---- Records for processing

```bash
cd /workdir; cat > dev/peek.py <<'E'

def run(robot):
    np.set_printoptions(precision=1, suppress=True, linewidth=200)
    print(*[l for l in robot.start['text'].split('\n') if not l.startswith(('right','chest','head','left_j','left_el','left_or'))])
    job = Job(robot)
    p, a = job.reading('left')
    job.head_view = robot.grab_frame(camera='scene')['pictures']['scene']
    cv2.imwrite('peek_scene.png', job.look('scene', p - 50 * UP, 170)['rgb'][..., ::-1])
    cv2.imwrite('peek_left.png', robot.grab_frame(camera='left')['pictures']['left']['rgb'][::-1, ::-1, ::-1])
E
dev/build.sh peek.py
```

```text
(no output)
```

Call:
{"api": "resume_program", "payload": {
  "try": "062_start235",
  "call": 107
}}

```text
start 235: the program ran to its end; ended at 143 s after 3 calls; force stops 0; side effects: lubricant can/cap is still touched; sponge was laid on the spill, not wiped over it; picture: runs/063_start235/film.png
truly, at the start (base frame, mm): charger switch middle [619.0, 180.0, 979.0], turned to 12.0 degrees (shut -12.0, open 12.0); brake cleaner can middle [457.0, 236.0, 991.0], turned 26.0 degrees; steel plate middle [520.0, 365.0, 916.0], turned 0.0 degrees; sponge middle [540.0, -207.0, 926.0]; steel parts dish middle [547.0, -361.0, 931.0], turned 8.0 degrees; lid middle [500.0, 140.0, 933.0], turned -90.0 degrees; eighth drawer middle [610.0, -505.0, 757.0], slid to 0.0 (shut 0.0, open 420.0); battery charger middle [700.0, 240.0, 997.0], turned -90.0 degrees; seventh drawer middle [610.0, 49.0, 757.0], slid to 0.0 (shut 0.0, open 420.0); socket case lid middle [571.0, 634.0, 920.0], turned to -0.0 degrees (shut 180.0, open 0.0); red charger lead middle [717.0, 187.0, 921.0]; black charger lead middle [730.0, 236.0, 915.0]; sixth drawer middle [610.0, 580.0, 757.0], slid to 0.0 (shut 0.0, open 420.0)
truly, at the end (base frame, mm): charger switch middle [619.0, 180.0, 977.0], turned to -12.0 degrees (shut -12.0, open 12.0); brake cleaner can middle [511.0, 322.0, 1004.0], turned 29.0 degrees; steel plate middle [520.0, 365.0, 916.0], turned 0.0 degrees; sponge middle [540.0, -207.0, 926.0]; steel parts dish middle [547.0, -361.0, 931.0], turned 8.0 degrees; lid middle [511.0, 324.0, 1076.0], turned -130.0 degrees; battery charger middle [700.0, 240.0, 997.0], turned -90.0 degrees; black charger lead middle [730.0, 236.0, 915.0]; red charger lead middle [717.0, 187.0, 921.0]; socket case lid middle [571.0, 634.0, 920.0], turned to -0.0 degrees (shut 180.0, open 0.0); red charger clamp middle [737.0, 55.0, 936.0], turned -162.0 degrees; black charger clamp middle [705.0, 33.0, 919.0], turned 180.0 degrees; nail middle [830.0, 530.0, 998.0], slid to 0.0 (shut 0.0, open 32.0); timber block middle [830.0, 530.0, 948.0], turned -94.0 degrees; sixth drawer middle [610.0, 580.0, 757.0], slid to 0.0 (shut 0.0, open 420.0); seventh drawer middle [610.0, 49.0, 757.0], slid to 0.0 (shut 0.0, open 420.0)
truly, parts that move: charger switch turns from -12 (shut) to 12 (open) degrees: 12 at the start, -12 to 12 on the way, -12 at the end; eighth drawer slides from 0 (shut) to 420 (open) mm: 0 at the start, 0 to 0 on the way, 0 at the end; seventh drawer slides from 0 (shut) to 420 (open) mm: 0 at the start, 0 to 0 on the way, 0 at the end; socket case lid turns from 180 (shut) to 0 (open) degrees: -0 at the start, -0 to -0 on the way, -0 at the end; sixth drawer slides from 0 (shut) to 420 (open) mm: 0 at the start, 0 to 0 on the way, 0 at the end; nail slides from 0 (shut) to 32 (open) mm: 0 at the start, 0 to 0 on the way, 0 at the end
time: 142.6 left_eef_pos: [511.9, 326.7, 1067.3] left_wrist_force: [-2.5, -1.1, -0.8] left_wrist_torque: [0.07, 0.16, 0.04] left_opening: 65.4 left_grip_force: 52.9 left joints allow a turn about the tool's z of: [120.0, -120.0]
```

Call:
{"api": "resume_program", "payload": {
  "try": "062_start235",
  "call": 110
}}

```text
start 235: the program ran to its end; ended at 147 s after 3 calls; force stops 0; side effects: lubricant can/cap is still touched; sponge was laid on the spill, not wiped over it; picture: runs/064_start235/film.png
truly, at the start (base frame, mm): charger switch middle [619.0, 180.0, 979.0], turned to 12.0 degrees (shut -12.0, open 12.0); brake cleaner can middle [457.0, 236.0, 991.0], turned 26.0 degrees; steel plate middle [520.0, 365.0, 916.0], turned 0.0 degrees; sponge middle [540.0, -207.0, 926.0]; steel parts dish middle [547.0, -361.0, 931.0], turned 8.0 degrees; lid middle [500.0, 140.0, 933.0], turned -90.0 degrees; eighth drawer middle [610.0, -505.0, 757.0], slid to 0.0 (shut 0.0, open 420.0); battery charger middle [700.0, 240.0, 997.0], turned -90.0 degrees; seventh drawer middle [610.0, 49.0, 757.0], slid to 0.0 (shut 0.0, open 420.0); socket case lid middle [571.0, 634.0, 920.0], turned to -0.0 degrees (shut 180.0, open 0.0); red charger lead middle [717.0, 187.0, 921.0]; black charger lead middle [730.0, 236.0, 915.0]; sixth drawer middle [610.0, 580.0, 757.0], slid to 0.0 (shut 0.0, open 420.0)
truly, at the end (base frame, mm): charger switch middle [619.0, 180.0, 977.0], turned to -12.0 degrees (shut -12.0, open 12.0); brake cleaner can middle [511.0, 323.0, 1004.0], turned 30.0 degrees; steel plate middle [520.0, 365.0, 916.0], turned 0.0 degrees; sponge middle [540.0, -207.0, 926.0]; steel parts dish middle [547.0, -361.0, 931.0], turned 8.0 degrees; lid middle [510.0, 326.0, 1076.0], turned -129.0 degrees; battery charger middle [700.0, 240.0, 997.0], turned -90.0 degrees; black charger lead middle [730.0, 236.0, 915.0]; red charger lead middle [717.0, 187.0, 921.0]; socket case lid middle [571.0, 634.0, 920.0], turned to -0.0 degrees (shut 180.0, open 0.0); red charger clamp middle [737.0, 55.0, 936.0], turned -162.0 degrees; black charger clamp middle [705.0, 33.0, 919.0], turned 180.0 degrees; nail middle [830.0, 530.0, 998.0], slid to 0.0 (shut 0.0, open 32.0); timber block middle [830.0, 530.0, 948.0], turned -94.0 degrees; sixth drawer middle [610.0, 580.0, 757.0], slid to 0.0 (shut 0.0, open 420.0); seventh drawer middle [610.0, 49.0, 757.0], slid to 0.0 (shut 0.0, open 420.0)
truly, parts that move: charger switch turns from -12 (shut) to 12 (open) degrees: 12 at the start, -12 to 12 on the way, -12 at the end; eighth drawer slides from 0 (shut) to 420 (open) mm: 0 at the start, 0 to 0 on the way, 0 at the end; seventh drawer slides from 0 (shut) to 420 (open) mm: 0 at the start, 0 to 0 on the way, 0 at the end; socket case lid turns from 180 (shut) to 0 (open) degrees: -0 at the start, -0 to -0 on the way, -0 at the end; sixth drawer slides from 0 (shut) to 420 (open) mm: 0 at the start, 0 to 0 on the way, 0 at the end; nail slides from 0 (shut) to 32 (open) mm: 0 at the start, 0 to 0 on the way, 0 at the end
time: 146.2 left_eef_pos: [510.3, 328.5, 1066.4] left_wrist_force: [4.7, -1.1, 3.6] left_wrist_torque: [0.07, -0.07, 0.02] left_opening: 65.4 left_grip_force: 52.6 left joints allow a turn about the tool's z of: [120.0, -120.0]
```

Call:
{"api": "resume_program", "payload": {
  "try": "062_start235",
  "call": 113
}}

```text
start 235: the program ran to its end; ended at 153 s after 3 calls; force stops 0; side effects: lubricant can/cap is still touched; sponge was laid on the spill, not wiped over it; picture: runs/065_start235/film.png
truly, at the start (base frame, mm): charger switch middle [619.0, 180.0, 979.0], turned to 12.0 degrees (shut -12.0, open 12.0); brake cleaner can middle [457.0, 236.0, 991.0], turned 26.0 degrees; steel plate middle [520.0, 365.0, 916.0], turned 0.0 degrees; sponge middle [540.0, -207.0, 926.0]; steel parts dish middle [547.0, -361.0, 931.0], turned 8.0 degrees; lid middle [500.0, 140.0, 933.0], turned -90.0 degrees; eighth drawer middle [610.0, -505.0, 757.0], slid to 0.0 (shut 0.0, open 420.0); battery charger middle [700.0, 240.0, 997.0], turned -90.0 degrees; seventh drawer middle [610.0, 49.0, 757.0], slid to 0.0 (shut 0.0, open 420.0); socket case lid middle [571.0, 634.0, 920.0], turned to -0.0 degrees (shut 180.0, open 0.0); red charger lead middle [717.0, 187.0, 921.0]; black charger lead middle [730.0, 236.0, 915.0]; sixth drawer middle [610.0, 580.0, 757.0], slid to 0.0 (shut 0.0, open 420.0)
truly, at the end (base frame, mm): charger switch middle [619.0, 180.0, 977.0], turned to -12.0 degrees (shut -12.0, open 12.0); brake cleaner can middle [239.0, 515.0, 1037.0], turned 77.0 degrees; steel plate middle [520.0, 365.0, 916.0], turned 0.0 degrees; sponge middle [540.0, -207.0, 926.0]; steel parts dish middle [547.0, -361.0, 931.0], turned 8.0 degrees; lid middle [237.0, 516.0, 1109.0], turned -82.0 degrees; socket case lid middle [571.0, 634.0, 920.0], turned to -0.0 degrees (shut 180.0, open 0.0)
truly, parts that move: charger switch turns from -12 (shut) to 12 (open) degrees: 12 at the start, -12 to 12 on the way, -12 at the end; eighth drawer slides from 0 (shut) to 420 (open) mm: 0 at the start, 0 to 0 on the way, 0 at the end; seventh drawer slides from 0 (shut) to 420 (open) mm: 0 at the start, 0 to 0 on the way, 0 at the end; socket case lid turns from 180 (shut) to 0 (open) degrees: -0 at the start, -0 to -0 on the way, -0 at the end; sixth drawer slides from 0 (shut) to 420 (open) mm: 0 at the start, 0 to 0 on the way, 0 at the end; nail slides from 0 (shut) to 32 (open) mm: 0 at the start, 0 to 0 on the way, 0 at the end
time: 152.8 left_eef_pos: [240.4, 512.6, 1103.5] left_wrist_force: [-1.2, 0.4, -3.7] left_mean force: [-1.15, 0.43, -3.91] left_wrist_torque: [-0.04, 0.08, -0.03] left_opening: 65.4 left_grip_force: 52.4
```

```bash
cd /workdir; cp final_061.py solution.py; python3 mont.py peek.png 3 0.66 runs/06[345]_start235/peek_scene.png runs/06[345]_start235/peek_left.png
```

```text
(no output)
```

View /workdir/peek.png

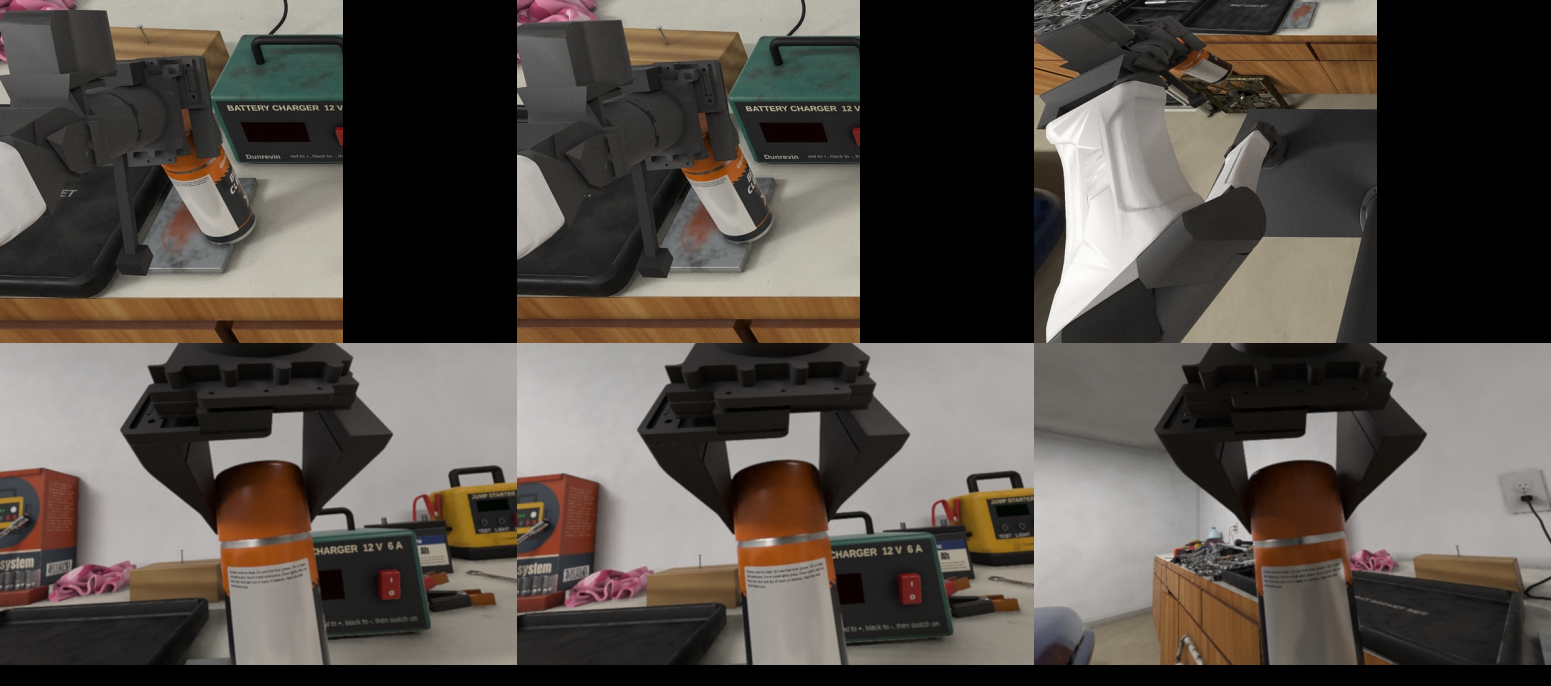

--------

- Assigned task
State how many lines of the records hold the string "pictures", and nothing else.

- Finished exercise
2